On Scaling Limits and Open Source
Tsiolkovsky, Shannon, and OpenMythos
In 1897, a Russian schoolteacher working alone in Kaluga wrote down a relationship between fuel and speed that has governed every rocket ever launched. He was not trying to build anything. He was trying to understand whether a rocket was even possible in the vacuum of space, where there is nothing to push against. What he found was not a solution. It was a wall.
The wall says: the faster you want to go, the more fuel you need — but not proportionally more. Exponentially more. Each additional unit of speed costs a multiplied fraction of everything you are already carrying. You end up burning fuel to carry the fuel that carries the fuel. To reach orbit, fifteen kilograms of propellant burn for every single kilogram that arrives. The rocket equation does not negotiate. It does not respond to better engineering. It is a mathematical sentence, and the only real answer ever found was staging — shed the spent mass at each phase, apply the cost locally, reset the calculation. The wall holds. But you stop paying the whole bill at once.
Tsiolkovsky’s wall and Claude Shannon’s ceiling are the same wall. Shannon proved it in 1948 from a completely different direction: every channel that carries information — a wire, a radio signal, a conversation — has a hard limit on how much it can reliably transmit. Past that limit, the channel does not go silent. It does not produce recognizable static. It produces output that looks exactly like signal — structured, coherent, formatted correctly — but carries nothing. The noise has learned to dress as a transmission. An observer on the receiving end has no local way to tell the difference.

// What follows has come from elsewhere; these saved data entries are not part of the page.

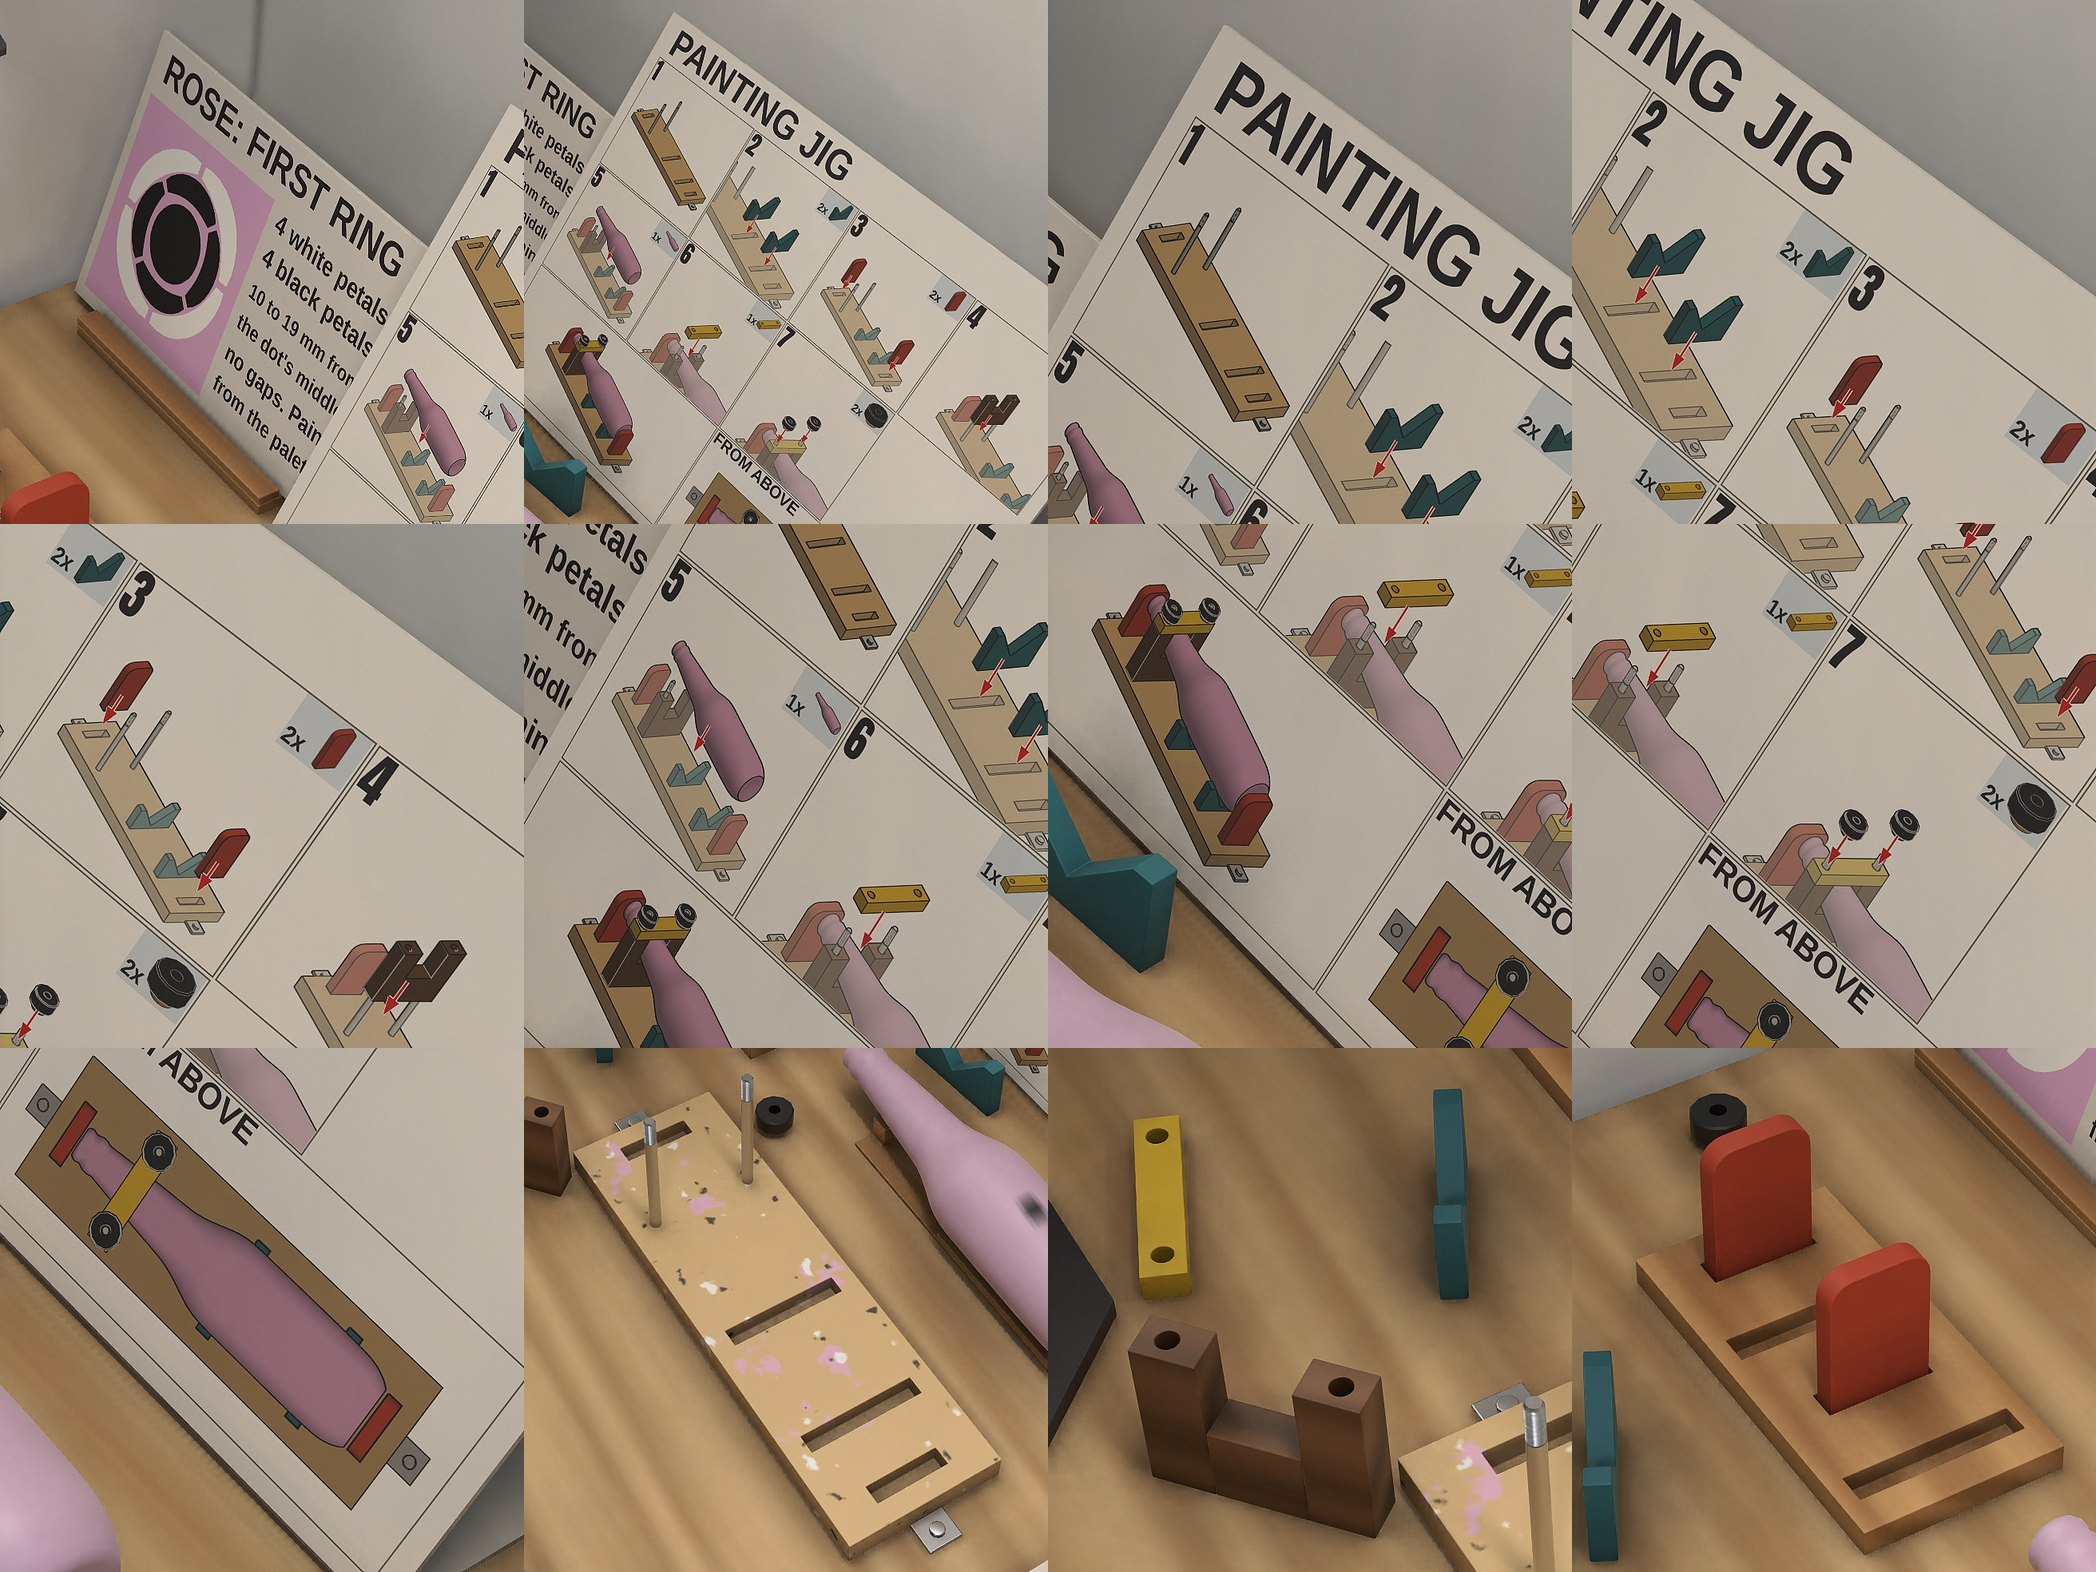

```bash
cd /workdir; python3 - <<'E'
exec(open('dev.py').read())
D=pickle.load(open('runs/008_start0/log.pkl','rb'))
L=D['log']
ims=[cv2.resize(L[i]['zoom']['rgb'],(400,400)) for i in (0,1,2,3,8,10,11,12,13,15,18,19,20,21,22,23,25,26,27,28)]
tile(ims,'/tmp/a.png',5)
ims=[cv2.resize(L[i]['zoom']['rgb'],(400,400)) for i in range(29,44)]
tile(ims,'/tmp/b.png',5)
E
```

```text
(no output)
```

Shannon called this saturation failure. He was precise: it is not an engineering limitation to be eventually overcome. It is a boundary condition baked into the physics of the channel itself.
This is what AI hallucination actually is. Not a fine-tuning problem. Not a prompt engineering problem. A language model is a channel. When a question exceeds what the architecture can reliably carry — when the correct answer lives on the other side of the ceiling — the model does not go quiet. It produces fluent, confident, syntactically perfect output that may have no relationship to the truth. A saturated channel emitting noise it has learned to dress as signal. Making the model larger raises the ceiling slightly. It does not change the nature of the ceiling. The hardest questions expand to fill whatever ceiling you build.
The Confession the Numbers Are Making
The AI industry has been slowly, expensively arriving at this reckoning. The jump from GPT-2 to GPT-4 required roughly ten thousand times more compute. The capability improvement was not ten thousand times larger. Each new order of magnitude of investment buys less and less on the problems that actually require deep reasoning — chained inference, long-context judgment, the kind of thinking that holds many facts in mind simultaneously and draws conclusions that do not live on the surface. These are not harder in degree from the easy questions. They are harder in kind. They sit on the other side of a qualitative boundary, and the strategy of making the same architecture larger and training it on more data does not cross a qualitative boundary. It approaches it. More expensively with each iteration.
This is Tsiolkovsky in a data center. The rocket is getting heavier. The staging has not yet happened.
Claude Mythos — Anthropic’s frontier reasoning model, the architecture that has been held up as the apex of what deep reasoning in a language model can look like — cannot scale its way out of this. The compute cost of pushing further along the same architectural logic is becoming structurally untenable. The ceiling is real. The exponential is real. More fuel is not the answer.
Parcae, and Time Dilation at the Frontier
Two weeks ago, researchers at UC San Diego and Together AI published an architecture called Parcae. It is a looped model: rather than processing a question once through a fixed sequence of stages, it loops through the same stages repeatedly, refining its understanding with each pass. Easy questions exit early. Hard questions loop longer. For the first time, a model allocates effort as a function of actual difficulty — not distributing compute uniformly across easy and hard alike, but going deeper where depth is warranted and stopping when the answer has crystallized.
The stability problem in looped architectures has always been drift: accumulated reasoning that amplifies error rather than insight, loop after loop, until the output collapses into noise. Parcae solves this not by monitoring for drift but by making drift structurally impossible. The loop is constrained to be contractive by construction. It must converge. A 770 million parameter Parcae model matches a 1.3 billion parameter standard model in quality. Half the parameters. Clean, predictable scaling laws that earlier looped architectures could never produce. The staging, in the Tsiolkovsky sense, has happened.
Parcae is the staging mechanism. OpenMythos is the moment it became public. The frontier labs are the single-stage rocket that just watched the staging happen on GitHub.